Employer fined R50 000 or imprisonment for risking worker's life. DoL. 5 February 2007. Labour Minister Membathisi Mdladlana has welcomed the Odendaalsrus Magistrate Court ruling, against an employer who violated the Occupational Health and Safety Act (OHSA) regulations. In one of major breakthroughs in occupational health and safety related incidents, an employee of Zenco Engineering Company in Odendaalsrus, outside Welkom in the Free State, was last week found guilty and sentenced to pay a fine of R50 000 or 12 months imprisonment for exposing his employees to unsafe working conditions. The court had found that Willem Vosloo, the employer of Zenco Engineering Company contravened the OHS Act, after Jonas Ramotsehoa, a welder employed by the company was strangled to death by a drilling machine while trying to clean it in 2004. The Department of Labour instituted a formal investigation into the incident and a recommendation for a possible prosecution was referred to the National Public Prosecutions Authority. The Labour Inspector's findings during the formal investigation revealed that lack of training, supervision and proper work procedures of operating machinery were the main cause of the fatal incident. The deceased, then 64 years old sustained multiple head injuries as a result of the accident. The court found that Vosloo failed to conduct a risk assessment to establish hazards to health and safety and did not apply any precautionary measures for his employee when operating machinery as required by the General Machinery Regulations. The sentence was suspended for five years on condition that he will not be found guilty of the same offence within the set period. Regulation 4(1) of the General Machinery Regulations indicates that an employer or user of machinery shall ensure that every person authorised to operate machinery is fully aware of the dangers attached thereto and is conversant with the precautionary measures to be taken or observed to obviate such dangers. 
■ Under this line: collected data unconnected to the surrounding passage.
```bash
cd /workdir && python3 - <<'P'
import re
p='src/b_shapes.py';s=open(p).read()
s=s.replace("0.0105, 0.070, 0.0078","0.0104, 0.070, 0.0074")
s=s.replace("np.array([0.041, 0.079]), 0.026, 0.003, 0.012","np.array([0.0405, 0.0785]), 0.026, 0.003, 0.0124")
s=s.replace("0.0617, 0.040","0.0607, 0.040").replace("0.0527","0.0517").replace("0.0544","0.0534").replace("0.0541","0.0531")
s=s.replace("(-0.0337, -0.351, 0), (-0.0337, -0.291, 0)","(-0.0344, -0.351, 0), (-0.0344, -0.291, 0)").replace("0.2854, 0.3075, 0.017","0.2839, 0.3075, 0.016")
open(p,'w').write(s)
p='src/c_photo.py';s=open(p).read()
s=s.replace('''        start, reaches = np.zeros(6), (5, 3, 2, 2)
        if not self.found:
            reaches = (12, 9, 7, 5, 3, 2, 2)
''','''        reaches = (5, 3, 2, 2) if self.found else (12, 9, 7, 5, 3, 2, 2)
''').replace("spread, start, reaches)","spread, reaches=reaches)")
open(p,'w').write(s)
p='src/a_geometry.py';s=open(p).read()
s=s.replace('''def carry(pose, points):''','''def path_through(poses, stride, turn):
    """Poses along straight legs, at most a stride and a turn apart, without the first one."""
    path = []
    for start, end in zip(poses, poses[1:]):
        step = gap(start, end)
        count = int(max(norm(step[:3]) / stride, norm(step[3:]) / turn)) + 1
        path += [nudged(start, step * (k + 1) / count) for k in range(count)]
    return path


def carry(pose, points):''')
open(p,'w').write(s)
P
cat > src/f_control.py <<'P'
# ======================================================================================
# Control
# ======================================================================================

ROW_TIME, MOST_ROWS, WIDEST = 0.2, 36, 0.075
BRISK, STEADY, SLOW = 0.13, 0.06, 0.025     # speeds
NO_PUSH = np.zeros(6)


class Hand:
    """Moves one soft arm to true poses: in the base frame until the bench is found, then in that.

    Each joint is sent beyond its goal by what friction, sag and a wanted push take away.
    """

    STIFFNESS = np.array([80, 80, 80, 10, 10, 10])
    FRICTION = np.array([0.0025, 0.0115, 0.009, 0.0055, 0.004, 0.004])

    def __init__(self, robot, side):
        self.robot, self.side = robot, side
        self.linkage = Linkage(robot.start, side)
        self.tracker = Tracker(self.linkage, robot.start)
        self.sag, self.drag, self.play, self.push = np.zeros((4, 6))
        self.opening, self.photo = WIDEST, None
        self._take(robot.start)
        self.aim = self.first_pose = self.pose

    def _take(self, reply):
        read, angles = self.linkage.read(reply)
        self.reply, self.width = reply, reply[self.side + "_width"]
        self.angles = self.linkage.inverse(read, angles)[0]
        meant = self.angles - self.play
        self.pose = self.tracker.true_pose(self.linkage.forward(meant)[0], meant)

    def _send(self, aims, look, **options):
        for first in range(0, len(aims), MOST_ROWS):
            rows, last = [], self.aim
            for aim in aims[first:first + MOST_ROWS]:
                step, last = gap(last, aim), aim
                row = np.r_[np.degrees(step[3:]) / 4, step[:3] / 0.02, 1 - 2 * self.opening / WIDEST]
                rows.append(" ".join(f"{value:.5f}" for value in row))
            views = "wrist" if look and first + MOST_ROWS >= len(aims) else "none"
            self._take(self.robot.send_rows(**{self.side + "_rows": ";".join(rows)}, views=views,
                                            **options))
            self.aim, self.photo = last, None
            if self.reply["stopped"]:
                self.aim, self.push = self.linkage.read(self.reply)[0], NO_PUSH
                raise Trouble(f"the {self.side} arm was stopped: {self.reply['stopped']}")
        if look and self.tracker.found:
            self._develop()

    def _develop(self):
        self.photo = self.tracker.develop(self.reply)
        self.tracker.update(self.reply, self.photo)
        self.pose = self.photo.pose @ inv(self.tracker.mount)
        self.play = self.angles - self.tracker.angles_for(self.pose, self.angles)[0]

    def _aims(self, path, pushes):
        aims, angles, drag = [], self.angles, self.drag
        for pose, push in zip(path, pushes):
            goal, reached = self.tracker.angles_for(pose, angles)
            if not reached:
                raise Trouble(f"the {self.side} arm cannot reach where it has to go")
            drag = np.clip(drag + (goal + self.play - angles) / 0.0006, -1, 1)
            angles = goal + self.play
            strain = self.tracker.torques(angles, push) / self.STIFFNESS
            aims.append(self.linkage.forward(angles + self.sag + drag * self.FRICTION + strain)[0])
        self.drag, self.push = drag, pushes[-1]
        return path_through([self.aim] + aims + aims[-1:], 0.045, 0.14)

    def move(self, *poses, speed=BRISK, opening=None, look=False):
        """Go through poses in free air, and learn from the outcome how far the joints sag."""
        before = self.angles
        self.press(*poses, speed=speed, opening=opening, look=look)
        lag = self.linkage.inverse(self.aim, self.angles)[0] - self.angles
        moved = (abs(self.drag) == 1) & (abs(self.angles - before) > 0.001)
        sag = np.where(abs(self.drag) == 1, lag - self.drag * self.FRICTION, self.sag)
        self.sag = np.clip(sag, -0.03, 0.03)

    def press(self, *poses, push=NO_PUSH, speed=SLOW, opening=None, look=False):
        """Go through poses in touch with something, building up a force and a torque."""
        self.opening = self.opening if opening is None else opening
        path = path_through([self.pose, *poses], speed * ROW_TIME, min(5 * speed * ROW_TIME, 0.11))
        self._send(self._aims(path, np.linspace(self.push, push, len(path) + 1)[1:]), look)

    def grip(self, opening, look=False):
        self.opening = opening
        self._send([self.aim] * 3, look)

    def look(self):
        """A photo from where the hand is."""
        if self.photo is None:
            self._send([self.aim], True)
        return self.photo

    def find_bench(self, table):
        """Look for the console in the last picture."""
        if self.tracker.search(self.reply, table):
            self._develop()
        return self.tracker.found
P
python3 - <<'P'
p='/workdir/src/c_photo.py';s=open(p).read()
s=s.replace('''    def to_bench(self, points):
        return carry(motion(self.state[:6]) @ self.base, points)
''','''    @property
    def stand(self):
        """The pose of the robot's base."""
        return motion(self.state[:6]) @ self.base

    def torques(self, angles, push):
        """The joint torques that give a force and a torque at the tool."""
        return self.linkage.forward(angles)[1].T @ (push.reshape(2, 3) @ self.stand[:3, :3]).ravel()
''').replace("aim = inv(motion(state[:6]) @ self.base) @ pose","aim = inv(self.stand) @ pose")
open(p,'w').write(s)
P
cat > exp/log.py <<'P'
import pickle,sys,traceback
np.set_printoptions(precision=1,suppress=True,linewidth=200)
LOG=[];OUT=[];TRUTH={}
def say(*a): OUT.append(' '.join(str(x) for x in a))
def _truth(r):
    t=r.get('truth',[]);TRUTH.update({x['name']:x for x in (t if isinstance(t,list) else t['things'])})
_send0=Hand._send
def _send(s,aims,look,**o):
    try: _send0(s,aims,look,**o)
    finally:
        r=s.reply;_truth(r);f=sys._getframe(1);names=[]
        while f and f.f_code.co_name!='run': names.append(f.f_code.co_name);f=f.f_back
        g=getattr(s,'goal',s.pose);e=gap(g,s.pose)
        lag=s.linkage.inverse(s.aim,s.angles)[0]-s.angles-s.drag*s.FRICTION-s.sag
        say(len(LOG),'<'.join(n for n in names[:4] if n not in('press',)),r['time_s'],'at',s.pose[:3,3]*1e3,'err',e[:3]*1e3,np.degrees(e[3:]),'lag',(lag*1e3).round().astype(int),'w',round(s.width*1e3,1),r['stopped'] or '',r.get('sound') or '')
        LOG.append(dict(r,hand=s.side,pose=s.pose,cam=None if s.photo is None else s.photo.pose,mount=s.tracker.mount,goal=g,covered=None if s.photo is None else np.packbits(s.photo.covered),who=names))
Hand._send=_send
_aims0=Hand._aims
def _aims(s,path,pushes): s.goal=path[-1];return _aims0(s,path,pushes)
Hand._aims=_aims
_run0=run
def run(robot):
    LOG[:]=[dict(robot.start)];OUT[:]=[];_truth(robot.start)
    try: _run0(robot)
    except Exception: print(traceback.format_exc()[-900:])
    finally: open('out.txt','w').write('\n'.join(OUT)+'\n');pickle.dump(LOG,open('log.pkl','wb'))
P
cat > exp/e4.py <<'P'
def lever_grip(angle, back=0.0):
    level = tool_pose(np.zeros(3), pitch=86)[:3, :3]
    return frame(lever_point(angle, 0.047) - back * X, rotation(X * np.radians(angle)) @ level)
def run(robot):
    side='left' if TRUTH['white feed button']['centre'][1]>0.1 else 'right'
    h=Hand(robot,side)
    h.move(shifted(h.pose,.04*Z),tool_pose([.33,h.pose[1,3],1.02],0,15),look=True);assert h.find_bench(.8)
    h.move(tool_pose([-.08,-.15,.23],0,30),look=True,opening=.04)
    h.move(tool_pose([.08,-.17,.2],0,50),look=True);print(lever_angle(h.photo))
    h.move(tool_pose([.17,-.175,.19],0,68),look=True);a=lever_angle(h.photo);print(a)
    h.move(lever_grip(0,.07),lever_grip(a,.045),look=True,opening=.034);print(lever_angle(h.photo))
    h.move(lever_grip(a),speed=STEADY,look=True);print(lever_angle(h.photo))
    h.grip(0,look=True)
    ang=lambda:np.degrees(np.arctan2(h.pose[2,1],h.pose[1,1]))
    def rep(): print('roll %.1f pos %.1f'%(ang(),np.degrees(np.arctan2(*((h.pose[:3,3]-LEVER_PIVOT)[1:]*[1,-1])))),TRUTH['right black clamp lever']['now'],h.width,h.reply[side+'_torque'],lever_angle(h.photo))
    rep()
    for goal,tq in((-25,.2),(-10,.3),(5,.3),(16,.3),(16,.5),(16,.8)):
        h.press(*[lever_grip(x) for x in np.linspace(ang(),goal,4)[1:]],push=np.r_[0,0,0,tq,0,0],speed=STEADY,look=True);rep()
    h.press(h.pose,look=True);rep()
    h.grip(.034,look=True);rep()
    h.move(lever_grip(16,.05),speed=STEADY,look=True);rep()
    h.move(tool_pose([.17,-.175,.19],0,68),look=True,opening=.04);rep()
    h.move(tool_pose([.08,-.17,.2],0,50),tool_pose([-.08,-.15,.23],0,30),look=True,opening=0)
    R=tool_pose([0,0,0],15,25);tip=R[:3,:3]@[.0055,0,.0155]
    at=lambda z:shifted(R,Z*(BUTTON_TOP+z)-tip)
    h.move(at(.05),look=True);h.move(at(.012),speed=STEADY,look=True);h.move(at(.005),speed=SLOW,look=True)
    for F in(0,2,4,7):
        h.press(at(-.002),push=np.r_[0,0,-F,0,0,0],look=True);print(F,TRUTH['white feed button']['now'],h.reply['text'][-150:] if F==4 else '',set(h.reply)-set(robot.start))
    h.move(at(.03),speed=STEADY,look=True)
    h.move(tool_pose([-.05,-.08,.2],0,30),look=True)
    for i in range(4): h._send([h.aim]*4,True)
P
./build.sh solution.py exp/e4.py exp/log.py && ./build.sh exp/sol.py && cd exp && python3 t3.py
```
Pretoria based company likely to be fined R100 000 for compromising workers safety. DoL. 14 February 2007. 'The Department of Labour is set to take drastic measures against a Pretoria-based construction company for defying a prohibition notice ordering the company to stop all construction work at a site in Pretoria West. Spokesperson Zolisa Sigabi has condemned the company's apparent absolute contempt of labour laws. "We are definitely pushing for prosecution. We will next week file the necessary court papers for court processes to start. We cannot stand such a defiance of our laws, but most importantly the utmost disregard for the health and safety of our workers. We view the situation very seriously hence we are pushing for prosecution." In terms of the original prohibition notice, labour inspectors charged the company - ARS Projects - of multiple violations of Occupational Health and Safety Act (OHSA), 1993. Among the offences, labour inspectors found the scaffolds did not meet the minimum requirements of scaffolds erection in accordance with construction regulations. Moreover, the Department of Labour also faulted the company for "allowing any person(s) to be at elevated positions without a fall protection plan in place and provision of safety harness." The company had also not provided their employees with personal protection equipment (e.g. hard hats, work suits, hand gloves, etc) or alternatively allowed them [employees] to work without the personal protection equipment (PPE). "Our follow up visits to the site revealed that the company was still engaging in the construction work despite the prohibition order in place. We are determined to set an example to others who could in the future be tempted to show such contempt over our laws. These are all serious offences in terms of the OHS Act, and pose a serious health and safety risk to the employees," Sigabi added. The company and its directors may face a maximum of R100 000 fine, or even an imprisonment term not exceeding a period of five years if successfully prosecuted'.